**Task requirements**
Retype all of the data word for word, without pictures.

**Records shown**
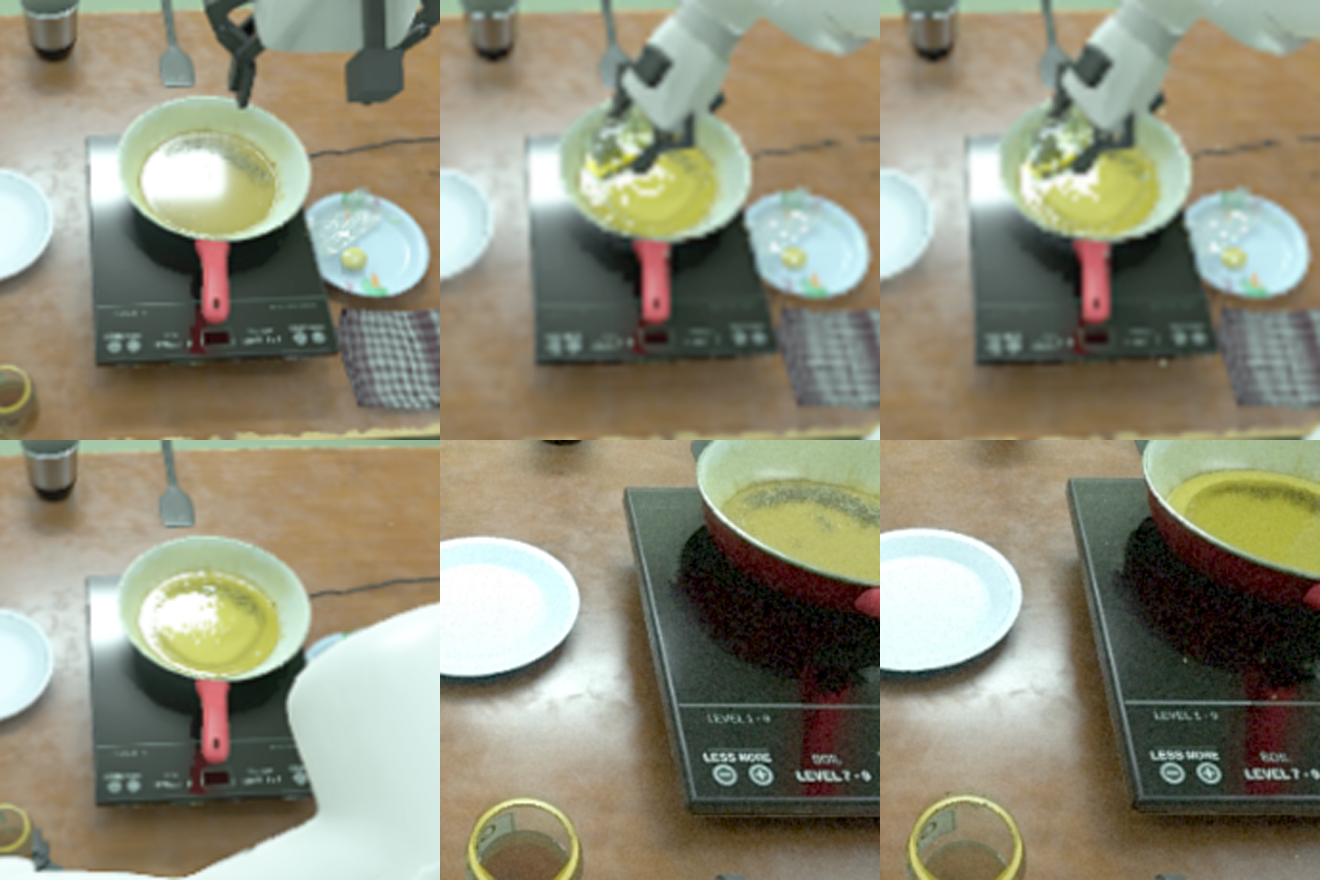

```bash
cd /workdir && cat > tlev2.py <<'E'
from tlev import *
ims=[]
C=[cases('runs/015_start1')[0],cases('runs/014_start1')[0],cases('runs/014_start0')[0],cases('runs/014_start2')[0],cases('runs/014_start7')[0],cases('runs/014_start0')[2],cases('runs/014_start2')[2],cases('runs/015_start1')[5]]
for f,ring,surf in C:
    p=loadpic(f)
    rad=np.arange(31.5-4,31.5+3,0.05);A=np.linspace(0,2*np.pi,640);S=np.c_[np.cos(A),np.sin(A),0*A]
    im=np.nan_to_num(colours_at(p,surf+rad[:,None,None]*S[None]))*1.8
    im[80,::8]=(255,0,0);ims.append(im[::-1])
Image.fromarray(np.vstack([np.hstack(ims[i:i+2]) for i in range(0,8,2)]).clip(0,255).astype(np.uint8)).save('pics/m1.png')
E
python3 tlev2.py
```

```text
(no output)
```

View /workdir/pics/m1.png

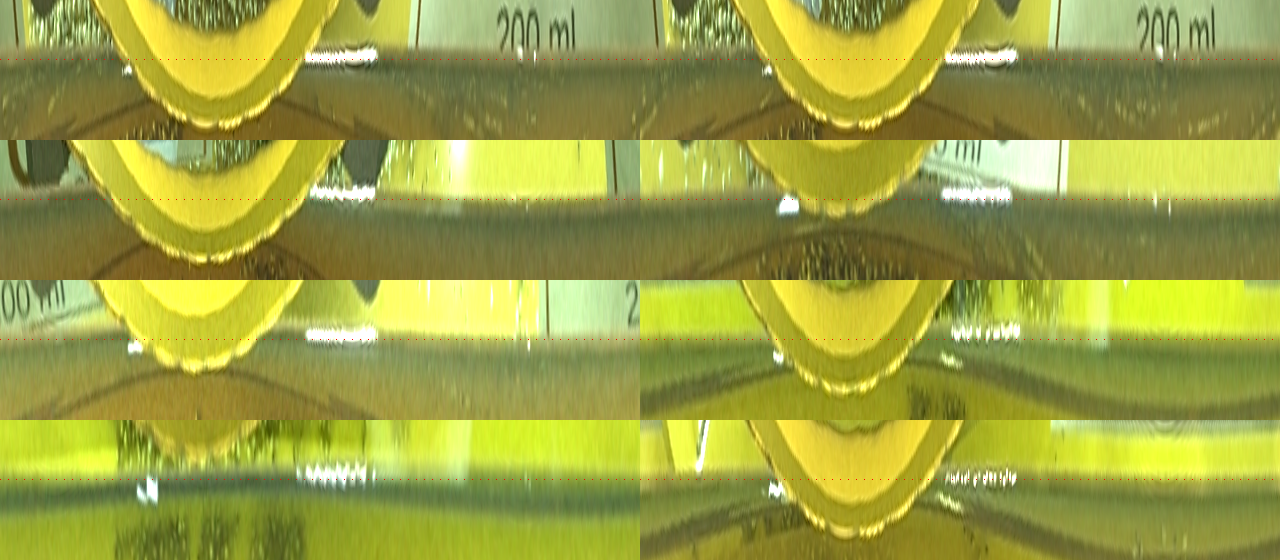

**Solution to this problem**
```bash
cd /workdir && cat > tlev2.py <<'E'
from tlev import *
ims=[]
C=[cases('runs/015_start1')[0],cases('runs/014_start1')[0],cases('runs/014_start0')[0],cases('runs/014_start2')[0],cases('runs/014_start7')[0],cases('runs/014_start0')[2],cases('runs/014_start2')[2],cases('runs/015_start1')[5]]
for f,ring,surf in C:
    p=loadpic(f)
    rad=np.arange(31.5-4,31.5+3,0.05);A=np.linspace(0,2*np.pi,640);S=np.c_[np.cos(A),np.sin(A),0*A]
    im=np.nan_to_num(colours_at(p,surf+rad[:,None,None]*S[None]))*1.8
    im[80,::8]=(255,0,0);ims.append(im[::-1])
Image.fromarray(np.vstack([np.hstack(ims[i:i+2]) for i in range(0,8,2)]).clip(0,255).astype(np.uint8)).save('pics/m1.png')
E
python3 tlev2.py
```

```text
(no output)
```

View /workdir/pics/m1.png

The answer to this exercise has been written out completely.